Frank Bennack’s twinkling eyes, unfailing courtesy and quiet energy run through Hearst Corporation. Although the company is unmistakably hard-nosed about financial performance, it is tempting to note that this perfect partner in many joint enterprises is the polar opposite of its bullying founder. But, then, it is easy to feel that the company’s culture in its third century reflects the personality not so much of the founder as of his most distinguished successor.

Like Bennack, Hearst Corp is at ease with itself. This is a company with its ego firmly under control. Perhaps the unwavering long-term focus – and corporate patience – even explains the stunning success of the Houston Chronicle at a time when many other newspaper publishers – especially those, like Hearst, with alternative attractions – have given up on print.
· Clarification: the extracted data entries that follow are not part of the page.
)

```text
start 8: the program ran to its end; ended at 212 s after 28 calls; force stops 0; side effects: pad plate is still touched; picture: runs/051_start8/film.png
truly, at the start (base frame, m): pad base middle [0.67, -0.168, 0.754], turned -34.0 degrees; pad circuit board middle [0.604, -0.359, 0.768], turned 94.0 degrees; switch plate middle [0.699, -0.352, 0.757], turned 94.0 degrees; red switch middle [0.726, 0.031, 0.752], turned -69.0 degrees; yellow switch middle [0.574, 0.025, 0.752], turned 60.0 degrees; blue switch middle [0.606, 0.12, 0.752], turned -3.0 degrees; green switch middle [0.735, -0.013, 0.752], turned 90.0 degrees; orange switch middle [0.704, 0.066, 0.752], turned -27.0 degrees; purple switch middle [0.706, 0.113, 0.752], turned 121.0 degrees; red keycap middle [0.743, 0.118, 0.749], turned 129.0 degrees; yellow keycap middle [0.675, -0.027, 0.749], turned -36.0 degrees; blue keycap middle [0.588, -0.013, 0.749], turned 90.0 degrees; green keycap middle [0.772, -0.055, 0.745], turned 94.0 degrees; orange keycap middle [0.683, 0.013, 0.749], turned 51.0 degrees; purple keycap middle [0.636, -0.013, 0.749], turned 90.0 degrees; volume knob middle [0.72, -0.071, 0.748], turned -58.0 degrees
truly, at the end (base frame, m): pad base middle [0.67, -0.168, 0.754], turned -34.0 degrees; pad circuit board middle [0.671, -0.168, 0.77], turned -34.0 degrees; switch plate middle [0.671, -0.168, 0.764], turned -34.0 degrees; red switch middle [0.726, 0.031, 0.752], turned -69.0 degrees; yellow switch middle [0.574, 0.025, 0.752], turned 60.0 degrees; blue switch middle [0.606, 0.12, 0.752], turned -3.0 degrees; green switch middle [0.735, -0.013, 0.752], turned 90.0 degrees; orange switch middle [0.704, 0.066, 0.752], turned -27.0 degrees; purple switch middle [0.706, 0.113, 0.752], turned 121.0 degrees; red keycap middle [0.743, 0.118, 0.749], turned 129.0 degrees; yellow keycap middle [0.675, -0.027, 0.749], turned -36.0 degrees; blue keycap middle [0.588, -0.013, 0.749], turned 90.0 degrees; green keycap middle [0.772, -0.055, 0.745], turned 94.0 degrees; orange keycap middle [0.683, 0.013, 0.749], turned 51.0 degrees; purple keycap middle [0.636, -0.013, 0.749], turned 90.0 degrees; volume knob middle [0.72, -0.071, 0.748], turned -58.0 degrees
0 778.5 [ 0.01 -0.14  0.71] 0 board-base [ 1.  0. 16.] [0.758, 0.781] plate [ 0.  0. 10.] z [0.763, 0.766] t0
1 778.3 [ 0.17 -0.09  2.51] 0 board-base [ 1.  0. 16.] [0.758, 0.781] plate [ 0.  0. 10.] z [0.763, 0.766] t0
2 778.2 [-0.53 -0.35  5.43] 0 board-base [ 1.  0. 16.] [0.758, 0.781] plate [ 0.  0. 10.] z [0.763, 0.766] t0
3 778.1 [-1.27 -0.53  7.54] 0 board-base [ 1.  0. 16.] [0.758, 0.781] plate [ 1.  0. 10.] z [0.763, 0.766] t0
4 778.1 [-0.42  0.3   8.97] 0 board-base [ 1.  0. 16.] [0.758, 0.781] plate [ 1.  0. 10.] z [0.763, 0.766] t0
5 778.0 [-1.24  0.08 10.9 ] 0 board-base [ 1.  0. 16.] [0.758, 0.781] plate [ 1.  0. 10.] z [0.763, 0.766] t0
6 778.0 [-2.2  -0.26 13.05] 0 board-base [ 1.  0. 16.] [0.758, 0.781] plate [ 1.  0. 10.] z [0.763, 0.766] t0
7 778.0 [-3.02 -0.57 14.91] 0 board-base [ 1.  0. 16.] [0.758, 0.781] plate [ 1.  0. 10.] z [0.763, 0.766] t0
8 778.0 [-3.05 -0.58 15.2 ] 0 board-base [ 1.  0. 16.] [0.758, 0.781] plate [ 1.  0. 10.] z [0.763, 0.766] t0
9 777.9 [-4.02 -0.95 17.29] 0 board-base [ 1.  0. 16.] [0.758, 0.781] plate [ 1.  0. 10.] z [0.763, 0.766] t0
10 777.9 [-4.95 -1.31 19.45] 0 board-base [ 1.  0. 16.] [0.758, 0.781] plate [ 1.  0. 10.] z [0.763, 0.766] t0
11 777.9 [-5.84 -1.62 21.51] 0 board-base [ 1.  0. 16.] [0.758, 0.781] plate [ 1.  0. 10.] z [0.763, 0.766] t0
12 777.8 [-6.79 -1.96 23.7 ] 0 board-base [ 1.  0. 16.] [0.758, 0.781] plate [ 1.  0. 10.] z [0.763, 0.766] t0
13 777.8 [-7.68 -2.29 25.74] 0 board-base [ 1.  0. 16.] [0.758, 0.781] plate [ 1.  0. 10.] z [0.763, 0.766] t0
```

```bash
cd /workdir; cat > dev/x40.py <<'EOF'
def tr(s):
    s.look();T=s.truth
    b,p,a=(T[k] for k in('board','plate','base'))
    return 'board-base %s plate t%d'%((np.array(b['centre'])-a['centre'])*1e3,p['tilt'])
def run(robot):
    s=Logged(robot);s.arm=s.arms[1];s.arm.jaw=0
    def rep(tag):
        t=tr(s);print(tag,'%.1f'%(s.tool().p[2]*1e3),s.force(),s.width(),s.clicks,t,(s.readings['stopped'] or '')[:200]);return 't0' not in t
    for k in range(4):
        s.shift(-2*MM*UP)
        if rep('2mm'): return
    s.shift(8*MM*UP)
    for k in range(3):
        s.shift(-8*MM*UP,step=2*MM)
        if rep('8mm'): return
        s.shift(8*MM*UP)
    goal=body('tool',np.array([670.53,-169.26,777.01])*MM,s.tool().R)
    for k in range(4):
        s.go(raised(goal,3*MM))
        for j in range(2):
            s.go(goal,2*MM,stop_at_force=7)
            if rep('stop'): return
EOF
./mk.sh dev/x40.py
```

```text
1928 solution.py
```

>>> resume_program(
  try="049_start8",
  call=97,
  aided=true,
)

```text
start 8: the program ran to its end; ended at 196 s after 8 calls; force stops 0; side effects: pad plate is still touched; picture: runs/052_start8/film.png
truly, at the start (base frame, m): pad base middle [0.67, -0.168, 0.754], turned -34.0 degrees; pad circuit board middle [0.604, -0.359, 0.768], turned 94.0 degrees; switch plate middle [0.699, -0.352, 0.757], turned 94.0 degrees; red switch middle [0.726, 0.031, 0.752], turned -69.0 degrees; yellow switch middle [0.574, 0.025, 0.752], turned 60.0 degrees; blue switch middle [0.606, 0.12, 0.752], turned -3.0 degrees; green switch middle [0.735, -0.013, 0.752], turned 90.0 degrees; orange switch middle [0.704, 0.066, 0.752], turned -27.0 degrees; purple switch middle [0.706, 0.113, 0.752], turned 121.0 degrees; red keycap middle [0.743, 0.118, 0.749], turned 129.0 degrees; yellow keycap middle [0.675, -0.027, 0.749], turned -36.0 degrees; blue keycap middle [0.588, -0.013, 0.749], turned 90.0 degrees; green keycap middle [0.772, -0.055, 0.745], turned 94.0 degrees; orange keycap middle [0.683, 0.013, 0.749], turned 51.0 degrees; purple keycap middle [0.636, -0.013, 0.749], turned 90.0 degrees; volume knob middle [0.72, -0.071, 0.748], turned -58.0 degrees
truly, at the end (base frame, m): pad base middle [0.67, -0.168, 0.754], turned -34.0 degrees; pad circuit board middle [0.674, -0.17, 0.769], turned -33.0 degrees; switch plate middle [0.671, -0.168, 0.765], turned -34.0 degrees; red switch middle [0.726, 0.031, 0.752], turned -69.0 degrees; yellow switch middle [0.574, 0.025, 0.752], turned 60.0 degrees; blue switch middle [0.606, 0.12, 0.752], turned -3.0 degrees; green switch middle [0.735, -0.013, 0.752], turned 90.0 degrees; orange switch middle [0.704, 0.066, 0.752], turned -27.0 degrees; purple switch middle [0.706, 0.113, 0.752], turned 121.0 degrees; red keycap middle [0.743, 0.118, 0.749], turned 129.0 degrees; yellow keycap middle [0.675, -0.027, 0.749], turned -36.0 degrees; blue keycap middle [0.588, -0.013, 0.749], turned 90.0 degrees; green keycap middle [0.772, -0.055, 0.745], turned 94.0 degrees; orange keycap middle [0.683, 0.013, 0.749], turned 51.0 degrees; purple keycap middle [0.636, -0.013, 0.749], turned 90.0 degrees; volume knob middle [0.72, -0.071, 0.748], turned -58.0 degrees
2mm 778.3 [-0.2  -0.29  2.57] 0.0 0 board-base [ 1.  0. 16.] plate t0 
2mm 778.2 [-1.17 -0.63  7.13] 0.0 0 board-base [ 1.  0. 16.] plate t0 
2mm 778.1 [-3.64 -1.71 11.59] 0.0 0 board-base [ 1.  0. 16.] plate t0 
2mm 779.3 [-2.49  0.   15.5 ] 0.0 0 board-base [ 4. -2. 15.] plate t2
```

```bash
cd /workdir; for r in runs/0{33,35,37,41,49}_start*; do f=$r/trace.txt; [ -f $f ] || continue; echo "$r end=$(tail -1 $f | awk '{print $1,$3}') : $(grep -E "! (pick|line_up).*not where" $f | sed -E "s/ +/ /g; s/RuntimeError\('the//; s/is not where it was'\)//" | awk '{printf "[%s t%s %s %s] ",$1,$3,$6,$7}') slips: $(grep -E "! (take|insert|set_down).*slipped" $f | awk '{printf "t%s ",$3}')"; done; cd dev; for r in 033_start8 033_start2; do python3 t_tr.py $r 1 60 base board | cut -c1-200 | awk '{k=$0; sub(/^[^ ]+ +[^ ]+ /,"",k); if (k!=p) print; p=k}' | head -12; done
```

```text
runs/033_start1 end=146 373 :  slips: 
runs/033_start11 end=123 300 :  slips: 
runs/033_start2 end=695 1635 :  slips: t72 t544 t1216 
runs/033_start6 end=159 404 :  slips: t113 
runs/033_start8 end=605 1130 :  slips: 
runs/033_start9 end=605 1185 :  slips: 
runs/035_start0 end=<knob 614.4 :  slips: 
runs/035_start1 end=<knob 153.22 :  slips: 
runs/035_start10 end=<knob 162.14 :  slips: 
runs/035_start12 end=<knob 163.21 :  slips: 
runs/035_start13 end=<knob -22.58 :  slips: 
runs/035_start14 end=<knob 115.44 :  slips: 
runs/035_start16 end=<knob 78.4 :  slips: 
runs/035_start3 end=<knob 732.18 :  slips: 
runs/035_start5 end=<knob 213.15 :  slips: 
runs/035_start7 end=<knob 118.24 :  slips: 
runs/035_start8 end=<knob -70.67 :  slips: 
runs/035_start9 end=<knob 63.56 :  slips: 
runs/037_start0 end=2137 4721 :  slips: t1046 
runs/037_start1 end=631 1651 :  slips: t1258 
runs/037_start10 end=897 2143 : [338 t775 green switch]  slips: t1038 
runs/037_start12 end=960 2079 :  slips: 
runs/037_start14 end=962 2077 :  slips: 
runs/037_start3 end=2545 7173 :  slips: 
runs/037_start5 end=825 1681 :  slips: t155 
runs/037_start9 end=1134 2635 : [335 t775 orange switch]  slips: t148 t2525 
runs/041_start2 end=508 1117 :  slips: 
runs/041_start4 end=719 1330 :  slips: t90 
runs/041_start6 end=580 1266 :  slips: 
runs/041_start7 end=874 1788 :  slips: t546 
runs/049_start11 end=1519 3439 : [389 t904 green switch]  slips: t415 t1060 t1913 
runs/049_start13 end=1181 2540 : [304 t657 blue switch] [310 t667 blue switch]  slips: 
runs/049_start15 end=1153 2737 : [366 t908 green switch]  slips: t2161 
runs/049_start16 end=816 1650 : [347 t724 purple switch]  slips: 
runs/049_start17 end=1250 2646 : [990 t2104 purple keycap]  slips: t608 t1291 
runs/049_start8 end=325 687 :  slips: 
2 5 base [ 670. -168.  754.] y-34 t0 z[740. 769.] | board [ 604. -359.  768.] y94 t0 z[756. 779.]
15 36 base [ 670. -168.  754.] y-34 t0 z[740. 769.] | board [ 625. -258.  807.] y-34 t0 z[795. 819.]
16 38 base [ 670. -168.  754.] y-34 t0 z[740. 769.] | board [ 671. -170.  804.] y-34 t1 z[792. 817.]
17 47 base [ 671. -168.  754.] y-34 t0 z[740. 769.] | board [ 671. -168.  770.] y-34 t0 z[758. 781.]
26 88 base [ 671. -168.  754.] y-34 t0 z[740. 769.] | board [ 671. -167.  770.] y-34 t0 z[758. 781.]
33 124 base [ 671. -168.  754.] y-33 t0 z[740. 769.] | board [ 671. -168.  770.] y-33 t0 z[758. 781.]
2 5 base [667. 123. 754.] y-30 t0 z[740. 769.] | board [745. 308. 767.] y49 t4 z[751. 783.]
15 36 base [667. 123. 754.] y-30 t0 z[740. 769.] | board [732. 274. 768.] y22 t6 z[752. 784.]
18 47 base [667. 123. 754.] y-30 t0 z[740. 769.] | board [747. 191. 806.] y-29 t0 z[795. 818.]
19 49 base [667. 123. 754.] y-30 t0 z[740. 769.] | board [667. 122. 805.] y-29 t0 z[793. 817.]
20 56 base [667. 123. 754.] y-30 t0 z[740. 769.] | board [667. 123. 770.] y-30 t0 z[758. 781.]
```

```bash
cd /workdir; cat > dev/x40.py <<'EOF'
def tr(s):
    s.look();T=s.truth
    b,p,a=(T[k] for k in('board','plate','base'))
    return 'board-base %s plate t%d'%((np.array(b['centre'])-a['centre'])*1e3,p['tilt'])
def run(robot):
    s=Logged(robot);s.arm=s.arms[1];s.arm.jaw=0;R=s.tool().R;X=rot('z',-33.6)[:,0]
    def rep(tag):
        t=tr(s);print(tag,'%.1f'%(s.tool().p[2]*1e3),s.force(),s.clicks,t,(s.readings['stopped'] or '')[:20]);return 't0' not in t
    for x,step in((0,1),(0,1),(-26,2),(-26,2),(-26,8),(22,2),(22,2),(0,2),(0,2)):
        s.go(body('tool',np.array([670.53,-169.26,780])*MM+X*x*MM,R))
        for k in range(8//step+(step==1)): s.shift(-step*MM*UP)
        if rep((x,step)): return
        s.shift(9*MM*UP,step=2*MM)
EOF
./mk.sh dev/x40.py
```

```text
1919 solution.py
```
Nobody believes there is a magic bullet that will ensure the survival of daily newspaper brands – but they once did. In the 1990s, publishers everywhere put all their content online for free and – ahead of any digital-only competition – managed to train consumers not to pay for news. It is difficult now to believe that – a decade before the iPad –  newspapers were once captivated by a dream scenario: without the expense of printing and distribution, advertising alone would be enough to support journalism.

Now we can see that the future requires nothing less than a total reinvention of the print-centric business model, to give: low costs; new marketing propositions; media-tech versatility; a relentless commitment to the audience; great journalism; and endless competitive vigilance. That’s all.